Broadly capable AI systems are poised to become an engine of economic growth and scientific progress. The fundamental insight behind this engine is “the bitter lesson”: AI methods that can independently learn by better taking advantage of massive amounts of computation (or “compute”) vastly outcompete methods that are hand-crafted to encode human knowledge.
Nowhere is this more evident than in today’s large language models. Despite the massive capability gains in state-of-the-art language models over the last six years, the key difference between today’s best-performing models and GPT-1 (released in 2018) is scale. The foundational technical architecture remains largely the same, but the amount of computation used in training has increased by a factor of one million. More broadly, the amount of computation used to train the most capable AI models has doubled about every six months from 2010 to today.

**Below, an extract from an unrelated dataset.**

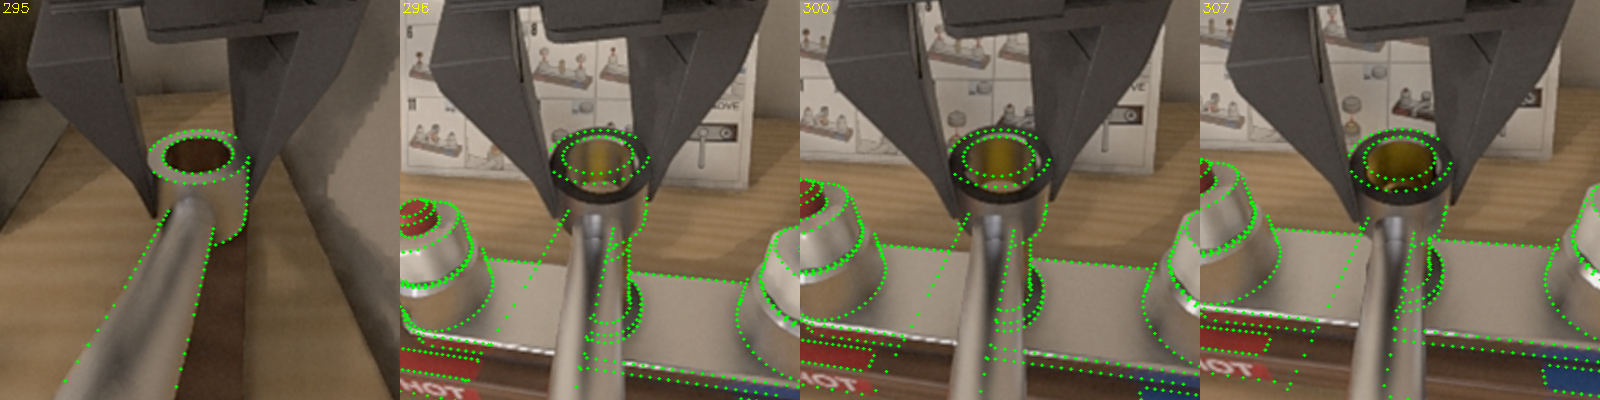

The physical manifestations of the bitter lesson are AI data centers: industrial facilities requiring tens of thousands of specialized computer chips, running 24 hours a day, and requiring enormous amounts of electricity. All told, a single AI data center can consume tens of megawatts of power, akin to the consumption of a city with 100,000 inhabitants. Such data centers are needed both to train new AI models and to deploy them at scale in applications like ChatGPT.
Given these trends, we are likely on the cusp of a computing infrastructure build-out like no other. Technological, security, and feasibility challenges will follow. We will need to efficiently network millions of powerful chips together, design infrastructure to protect AI models from sophisticated cyberattacks, and generate massive amounts of energy necessary to run the centers.
These technical challenges create policy challenges: Are we creating conditions such that data centers for training future generations of the most powerful models are built here rather than overseas? Are incentives, regulations, and R&D support in place to ensure private actors develop technology with appropriate security? Is the supply of clean energy increasing at the pace necessary to fuel the grand projects of the next decade: the electrification of transportation, the manufacturing renaissance, and the AI infrastructure buildout?
Over the coming weeks, IFP will propose a plan for achieving these goals.
Part I: How to Build an AI Data Center
In the first piece of the series, Brian Potter examines the technical challenges of building AI data centers. The rise of the internet and its digital infrastructure has required the construction of vast amounts of physical infrastructure to support it. Modern data centers demand as much power as a small city, and campuses of multiple data centers can use as much power as a large nuclear reactor. The rise of AI will accelerate this trend, requiring even more data centers that are increasingly power-intensive.
Part II: How to Build the Future of AI in the United States
In the second piece, Tim Fist and Arnab Datta examine the key trends influencing the shape of AI development, and what they will mean for building the data centers of the future. Given trends in cluster sizes and power demands, AI firms are increasingly looking abroad to fulfill their energy needs. The key technological barrier to building 5 GW clusters in the U.S. within 5 years is building new power capacity. The most viable path to doing this is by rapidly deploying “behind-the-meter” generation. But massive investments in new power capacity for AI data centers will count for little if the next generation of AI data centers suffers from the same security gaps as those that exist today.
In the last piece in the series, we will analyze the policy levers available to the United States to ensure that future generations of data centers are built securely here.
Although the US has been the innovation leader in artificial intelligence thus far, that status is not guaranteed. Across the value chain, other countries are investing heavily to capture a portion of the industry, whether it’s China investing in manufacturing new AI chips, or Saudi and Emirati sovereign wealth funds investing in new data centers.
We can hardly expect to control 100% of the AI market for years to come, nor should we. But only thoughtful, concerted policy action can ensure the future of AI is built responsibly in the United States. This series will offer a roadmap for maintaining American technological leadership.